About mid afternoon I caught sight of Sophie slipping about the frozen path full of hummocks, but she balanced herself with a fascinating art. I ran to the door.

"Oh, I wanted to see you so, I hoped you would come. Of course you know. I am the happiest girl in all Chicago! But if you had loved him—and often I thought he loved you, and I stood no chance. I wouldn't let mother speak—that is the French fashion, you know—I was so afraid he might be affronted. Luther had asked mother's permission, and she thought it was time I was betrothed. But I couldn't make up my mind to that. I've been gay and full of fun, but sometimes my heart ached for very dread. Only you are such a child!"

"Why, yes, it was ridiculous."

"But Mrs. Hayne loves you so.
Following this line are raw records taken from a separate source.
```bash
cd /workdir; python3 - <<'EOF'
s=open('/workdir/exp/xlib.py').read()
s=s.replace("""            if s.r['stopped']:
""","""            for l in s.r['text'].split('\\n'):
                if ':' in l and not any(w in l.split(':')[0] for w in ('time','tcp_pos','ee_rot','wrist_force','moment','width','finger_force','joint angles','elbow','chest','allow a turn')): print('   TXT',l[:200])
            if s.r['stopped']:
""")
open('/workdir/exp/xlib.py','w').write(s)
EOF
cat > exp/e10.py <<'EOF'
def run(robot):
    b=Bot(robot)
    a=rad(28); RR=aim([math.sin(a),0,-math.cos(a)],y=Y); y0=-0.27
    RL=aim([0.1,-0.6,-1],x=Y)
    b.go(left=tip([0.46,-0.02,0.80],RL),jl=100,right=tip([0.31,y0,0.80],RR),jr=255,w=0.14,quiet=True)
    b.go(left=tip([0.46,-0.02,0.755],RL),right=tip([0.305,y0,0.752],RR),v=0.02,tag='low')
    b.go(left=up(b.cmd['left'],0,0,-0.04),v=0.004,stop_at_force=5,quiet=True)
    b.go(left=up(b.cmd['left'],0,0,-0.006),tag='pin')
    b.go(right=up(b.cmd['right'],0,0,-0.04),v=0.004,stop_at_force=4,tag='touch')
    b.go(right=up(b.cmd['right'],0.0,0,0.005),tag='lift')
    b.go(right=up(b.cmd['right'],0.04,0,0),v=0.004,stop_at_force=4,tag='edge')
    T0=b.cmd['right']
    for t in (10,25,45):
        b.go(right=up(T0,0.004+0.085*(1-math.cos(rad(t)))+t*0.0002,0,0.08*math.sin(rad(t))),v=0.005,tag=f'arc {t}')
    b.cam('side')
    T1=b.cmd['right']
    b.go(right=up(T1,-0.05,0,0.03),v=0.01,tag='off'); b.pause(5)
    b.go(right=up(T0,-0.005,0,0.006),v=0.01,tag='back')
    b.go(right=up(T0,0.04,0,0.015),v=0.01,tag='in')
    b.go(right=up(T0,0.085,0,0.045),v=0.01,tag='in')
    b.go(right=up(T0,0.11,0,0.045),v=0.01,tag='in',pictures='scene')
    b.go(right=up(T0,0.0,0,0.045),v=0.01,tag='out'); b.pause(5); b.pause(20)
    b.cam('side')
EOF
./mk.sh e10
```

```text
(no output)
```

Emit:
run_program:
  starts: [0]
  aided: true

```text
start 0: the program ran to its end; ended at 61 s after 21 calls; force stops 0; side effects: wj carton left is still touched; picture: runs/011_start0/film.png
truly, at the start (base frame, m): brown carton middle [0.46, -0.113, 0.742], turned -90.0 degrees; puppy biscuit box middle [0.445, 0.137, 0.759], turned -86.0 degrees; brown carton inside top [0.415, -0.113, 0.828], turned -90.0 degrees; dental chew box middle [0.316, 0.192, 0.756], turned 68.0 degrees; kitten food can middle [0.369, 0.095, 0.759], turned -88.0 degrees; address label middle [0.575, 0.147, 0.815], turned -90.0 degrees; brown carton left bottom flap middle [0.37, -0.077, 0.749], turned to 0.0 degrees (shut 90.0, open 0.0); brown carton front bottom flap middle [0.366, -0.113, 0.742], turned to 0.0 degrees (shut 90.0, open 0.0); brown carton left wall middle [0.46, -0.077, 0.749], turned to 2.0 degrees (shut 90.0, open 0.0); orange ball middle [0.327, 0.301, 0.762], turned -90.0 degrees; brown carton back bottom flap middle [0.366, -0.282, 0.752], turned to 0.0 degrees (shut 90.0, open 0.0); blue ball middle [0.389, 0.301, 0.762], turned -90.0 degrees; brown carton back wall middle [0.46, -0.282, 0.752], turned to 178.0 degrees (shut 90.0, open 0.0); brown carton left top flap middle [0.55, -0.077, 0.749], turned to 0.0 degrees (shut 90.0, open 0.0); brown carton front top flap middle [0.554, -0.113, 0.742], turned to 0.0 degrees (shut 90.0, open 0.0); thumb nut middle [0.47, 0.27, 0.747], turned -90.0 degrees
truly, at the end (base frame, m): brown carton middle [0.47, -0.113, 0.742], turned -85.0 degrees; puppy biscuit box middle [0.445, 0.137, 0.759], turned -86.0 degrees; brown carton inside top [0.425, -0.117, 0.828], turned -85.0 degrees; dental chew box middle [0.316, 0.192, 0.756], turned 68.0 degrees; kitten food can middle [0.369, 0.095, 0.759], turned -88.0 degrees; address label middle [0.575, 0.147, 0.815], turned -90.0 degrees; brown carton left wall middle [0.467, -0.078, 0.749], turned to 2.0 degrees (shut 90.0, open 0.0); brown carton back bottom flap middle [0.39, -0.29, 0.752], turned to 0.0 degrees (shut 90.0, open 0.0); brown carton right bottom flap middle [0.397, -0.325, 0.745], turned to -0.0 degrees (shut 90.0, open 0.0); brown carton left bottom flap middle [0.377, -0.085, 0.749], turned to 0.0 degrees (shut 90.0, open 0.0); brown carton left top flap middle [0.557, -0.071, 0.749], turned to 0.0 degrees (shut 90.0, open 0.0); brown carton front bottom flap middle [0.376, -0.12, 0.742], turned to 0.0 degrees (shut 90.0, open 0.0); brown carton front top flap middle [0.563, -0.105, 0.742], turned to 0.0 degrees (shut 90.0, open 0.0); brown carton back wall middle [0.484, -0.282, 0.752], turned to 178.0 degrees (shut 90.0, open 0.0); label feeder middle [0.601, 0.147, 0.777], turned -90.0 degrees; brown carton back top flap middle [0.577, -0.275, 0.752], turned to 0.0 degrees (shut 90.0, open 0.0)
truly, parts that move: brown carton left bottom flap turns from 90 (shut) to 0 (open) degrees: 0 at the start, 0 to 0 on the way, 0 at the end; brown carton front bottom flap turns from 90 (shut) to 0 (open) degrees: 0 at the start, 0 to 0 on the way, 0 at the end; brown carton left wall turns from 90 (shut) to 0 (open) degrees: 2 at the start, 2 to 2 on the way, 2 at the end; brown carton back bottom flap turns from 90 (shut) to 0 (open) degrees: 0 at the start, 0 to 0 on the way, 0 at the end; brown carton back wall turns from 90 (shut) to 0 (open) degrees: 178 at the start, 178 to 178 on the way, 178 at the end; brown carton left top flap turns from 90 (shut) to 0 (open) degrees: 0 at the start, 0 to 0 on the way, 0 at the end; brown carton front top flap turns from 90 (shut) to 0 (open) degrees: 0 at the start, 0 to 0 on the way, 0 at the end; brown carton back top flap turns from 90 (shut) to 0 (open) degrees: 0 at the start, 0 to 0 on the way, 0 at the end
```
You'd do worlds better for Ben."

"I don't want to do for anybody."

"But Ben isn't grown up."

"And there's Chris, if Ben won't have me," I said, with a sense of amusement at being handed down. "And you understand—Homer asked me to please his mother. Of course he likes me, but that isn't marrying love."

"Yes, you are going to be the dearest little sister to us. Oh, I do wonder if Mrs. Hayne will truly like me?"

"Yes, she will when she comes to know you well. She has hoped so that Dan would marry, only she didn't want Polly Morrison."

"And now they're at it again. This time everybody thinks it will make a match. I don't like Dan. He's the great Mogul, and he flirts awfully. I wouldn't be his wife for half Chicago. But Homer is so sweet and patient and tender. He has some of your ways," smiling generously, "and he will build his house at once. Oh, won't it be just splendid! I shall go to work immediately. What a delight it must be to make up one's trousseau. I have yards and yards of lace knit, and fringe made. I shall not sell any more. Oh, Ruth," studying me intently, "are you quite sure you are happy over it? For you could have taken him—and I don't see how you escaped loving him."

"Then you would have been unhappy. Now we are both happy and content."

I came to know afterward that there were women who fancied you were dying for their particular lover, and it vexed me, and men who thought your world could easily have been bounded by them.

I made Sophie stay to supper. Homer was not coming that evening. He wanted to explain to his parents and make some arrangements. Father wished her all good fortune and teased her a little, admitting that she would have one of the best of husbands.

I hesitated to make my weekly visit to Mrs. Hayne, and the day I set it stormed. But I walked over with Ben and Chris after Sunday School.

"You naughty girl," Mrs. Hayne began. "I don't know when I can forgive you. I suppose you _were_ ashamed."

"What did she do?" asked Chris, eager eyed.

"Oh, she knows. There, you two boys, run off. I want to talk to her and I don't want you catching gabble seed."

They went reluctantly.

"I hoped he'd wait for you, he would have been young enough then, and a chit like you don't know her mind, though many a girl has been married at fifteen. Sophie Piaget is a nice enough girl, industrious and all that, but he might have looked higher. I don't quite like the French of it, and the Catholic, though I'm not bigoted. I never supposed you were helping things along, or I'd put my finger in the pie sooner."

Had I helped it along? I had a guilty feeling.

"Father wouldn't hear to my being engaged or having a real lover," I said with some dignity. "And—I don't want one, I don't care about being married."

"You'll sing another tune presently. Though after all," in a softer tone, "there is plenty of time."